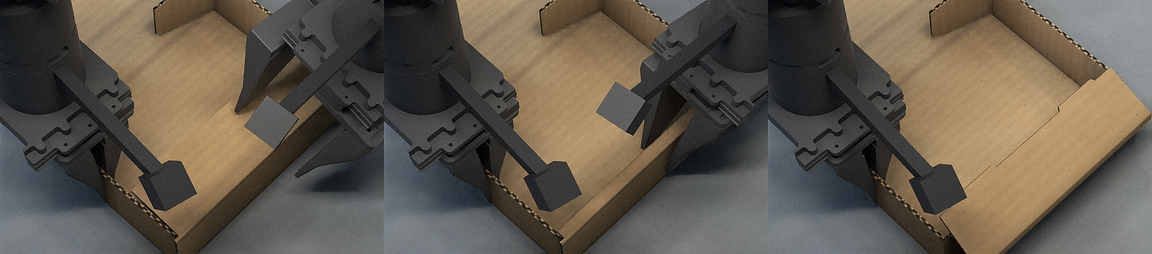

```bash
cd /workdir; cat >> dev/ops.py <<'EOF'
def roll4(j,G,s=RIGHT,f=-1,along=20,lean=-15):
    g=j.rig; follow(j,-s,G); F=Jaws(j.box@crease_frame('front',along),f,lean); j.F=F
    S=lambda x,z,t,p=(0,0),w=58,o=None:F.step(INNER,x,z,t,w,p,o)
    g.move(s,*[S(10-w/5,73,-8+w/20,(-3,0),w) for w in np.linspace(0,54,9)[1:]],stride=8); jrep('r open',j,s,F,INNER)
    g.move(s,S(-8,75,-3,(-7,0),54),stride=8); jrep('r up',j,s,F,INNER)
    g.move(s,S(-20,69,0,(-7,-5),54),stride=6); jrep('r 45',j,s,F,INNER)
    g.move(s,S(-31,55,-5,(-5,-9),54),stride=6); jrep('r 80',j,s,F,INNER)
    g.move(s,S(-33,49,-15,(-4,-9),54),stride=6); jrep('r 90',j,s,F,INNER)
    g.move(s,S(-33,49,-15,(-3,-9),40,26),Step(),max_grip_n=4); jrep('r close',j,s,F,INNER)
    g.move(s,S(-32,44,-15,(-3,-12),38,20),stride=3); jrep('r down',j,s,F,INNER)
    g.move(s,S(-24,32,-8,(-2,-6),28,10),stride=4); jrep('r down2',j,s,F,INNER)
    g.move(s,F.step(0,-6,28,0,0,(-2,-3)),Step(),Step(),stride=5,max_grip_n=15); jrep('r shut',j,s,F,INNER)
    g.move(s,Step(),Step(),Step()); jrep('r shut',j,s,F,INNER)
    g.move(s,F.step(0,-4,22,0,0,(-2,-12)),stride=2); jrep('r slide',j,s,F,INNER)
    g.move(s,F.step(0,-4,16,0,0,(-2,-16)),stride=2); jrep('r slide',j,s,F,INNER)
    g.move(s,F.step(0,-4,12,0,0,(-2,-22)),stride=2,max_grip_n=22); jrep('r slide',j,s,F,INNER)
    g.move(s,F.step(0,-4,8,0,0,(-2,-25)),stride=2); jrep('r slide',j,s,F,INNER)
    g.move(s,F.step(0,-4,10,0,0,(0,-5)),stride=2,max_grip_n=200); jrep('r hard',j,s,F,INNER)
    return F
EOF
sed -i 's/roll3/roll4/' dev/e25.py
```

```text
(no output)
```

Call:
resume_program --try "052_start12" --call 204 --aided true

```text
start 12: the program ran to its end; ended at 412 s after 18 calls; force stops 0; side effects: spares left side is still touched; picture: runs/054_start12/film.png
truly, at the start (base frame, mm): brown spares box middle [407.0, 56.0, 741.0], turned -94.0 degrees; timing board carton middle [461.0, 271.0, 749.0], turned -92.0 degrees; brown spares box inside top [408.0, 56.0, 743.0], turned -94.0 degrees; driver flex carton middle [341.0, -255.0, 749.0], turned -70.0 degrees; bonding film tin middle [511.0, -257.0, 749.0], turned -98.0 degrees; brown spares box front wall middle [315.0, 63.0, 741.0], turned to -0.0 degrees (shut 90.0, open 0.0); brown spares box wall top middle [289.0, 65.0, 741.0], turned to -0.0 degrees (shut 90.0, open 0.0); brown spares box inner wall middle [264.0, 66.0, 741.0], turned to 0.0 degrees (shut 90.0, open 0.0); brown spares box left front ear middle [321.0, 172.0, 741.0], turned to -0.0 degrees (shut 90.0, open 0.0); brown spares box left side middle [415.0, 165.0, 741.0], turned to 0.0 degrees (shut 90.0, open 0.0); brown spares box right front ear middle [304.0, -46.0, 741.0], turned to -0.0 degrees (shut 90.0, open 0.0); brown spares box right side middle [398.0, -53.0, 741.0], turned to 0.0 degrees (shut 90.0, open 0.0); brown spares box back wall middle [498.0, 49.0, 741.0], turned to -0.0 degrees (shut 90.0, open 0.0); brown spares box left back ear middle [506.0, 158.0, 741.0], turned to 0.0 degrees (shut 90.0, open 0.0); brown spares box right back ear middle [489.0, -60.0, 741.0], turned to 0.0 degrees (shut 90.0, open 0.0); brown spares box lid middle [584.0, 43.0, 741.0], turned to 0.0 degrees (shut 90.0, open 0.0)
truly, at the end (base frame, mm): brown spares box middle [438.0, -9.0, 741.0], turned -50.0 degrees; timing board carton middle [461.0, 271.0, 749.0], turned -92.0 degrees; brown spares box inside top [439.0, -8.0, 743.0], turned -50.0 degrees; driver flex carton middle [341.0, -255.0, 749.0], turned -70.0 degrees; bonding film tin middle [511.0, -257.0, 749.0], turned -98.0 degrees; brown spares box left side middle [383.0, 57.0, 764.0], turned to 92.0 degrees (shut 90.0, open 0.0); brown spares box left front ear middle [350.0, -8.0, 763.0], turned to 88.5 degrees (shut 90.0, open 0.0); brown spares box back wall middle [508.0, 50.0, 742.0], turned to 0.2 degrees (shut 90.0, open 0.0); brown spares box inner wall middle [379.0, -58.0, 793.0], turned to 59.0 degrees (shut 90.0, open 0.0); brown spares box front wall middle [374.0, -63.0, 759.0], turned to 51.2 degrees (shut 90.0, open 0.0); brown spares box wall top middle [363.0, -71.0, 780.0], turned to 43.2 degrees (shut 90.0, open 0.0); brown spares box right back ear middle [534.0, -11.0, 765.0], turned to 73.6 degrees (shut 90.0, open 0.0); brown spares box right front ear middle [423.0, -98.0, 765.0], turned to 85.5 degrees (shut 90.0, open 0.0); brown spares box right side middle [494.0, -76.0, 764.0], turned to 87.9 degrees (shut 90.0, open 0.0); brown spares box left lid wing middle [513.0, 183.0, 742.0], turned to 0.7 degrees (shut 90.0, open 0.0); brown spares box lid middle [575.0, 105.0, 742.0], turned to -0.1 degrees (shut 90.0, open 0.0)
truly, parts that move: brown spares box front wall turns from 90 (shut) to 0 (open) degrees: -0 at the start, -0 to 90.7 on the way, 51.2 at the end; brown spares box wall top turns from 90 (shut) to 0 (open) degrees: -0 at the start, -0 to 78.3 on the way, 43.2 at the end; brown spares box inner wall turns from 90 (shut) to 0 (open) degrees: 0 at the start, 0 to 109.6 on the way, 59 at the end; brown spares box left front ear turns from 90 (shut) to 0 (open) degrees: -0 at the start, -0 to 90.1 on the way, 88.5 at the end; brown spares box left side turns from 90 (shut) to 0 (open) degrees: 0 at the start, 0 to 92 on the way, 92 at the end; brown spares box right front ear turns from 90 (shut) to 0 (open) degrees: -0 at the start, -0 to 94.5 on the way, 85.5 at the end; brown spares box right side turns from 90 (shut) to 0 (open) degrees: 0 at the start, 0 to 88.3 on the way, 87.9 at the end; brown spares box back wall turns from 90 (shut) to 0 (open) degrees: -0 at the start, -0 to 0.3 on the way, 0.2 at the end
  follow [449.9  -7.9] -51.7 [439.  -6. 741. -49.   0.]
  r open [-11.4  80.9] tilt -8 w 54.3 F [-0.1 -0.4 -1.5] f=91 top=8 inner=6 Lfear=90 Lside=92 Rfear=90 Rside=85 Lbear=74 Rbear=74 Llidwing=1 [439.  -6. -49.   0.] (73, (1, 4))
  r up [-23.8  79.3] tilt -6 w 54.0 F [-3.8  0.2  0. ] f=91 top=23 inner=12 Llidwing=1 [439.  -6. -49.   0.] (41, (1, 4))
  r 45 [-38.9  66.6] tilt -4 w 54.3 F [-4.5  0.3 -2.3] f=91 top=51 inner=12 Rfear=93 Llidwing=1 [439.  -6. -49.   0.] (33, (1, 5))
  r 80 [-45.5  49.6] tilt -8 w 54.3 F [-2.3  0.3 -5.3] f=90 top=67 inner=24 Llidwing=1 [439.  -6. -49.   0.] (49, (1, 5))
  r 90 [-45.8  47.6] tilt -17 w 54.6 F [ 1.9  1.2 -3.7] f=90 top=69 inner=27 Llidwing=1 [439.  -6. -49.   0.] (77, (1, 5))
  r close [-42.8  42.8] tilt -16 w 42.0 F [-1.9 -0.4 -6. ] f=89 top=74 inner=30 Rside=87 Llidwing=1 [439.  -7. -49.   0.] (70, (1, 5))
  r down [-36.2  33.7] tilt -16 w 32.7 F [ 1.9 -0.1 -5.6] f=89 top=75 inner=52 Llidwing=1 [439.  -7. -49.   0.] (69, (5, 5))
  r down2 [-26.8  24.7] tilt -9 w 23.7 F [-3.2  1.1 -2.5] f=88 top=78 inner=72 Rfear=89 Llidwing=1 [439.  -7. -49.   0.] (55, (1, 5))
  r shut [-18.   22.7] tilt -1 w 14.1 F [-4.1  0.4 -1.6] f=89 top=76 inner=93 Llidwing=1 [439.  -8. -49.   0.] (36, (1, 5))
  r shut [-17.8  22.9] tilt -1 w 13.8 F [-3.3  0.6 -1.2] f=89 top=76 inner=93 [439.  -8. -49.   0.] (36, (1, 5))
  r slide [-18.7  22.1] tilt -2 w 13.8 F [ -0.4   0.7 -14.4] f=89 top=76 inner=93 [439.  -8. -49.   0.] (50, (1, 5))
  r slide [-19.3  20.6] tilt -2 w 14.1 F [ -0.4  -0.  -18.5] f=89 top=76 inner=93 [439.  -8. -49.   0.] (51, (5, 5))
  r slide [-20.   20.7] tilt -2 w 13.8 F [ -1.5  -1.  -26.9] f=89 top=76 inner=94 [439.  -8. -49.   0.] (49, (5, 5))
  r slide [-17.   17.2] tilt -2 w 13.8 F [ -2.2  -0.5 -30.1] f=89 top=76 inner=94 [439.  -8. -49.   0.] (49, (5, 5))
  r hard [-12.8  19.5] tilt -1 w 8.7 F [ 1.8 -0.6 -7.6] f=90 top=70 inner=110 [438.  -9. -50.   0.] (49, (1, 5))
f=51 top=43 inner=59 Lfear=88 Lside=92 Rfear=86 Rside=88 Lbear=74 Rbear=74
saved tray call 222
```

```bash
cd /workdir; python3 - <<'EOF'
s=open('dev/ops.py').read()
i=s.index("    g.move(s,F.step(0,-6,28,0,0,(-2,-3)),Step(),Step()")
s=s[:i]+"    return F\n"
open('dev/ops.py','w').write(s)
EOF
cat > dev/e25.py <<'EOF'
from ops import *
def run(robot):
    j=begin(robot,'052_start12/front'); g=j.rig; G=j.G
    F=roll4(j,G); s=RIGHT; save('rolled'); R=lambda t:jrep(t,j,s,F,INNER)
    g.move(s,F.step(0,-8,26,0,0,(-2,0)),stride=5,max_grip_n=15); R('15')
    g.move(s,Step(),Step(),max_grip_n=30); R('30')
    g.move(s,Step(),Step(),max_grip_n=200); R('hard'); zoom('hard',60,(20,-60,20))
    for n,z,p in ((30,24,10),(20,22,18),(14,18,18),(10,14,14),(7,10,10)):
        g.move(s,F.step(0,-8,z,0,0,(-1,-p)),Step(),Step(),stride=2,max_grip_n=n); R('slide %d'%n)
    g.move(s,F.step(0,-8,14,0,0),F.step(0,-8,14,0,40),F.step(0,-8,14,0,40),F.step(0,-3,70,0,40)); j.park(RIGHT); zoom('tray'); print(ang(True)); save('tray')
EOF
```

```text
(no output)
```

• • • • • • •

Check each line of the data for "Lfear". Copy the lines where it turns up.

  r open [-11.4  80.9] tilt -8 w 54.3 F [-0.1 -0.4 -1.5] f=91 top=8 inner=6 Lfear=90 Lside=92 Rfear=90 Rside=85 Lbear=74 Rbear=74 Llidwing=1 [439.  -6. -49.   0.] (73, (1, 4))
f=51 top=43 inner=59 Lfear=88 Lside=92 Rfear=86 Rside=88 Lbear=74 Rbear=74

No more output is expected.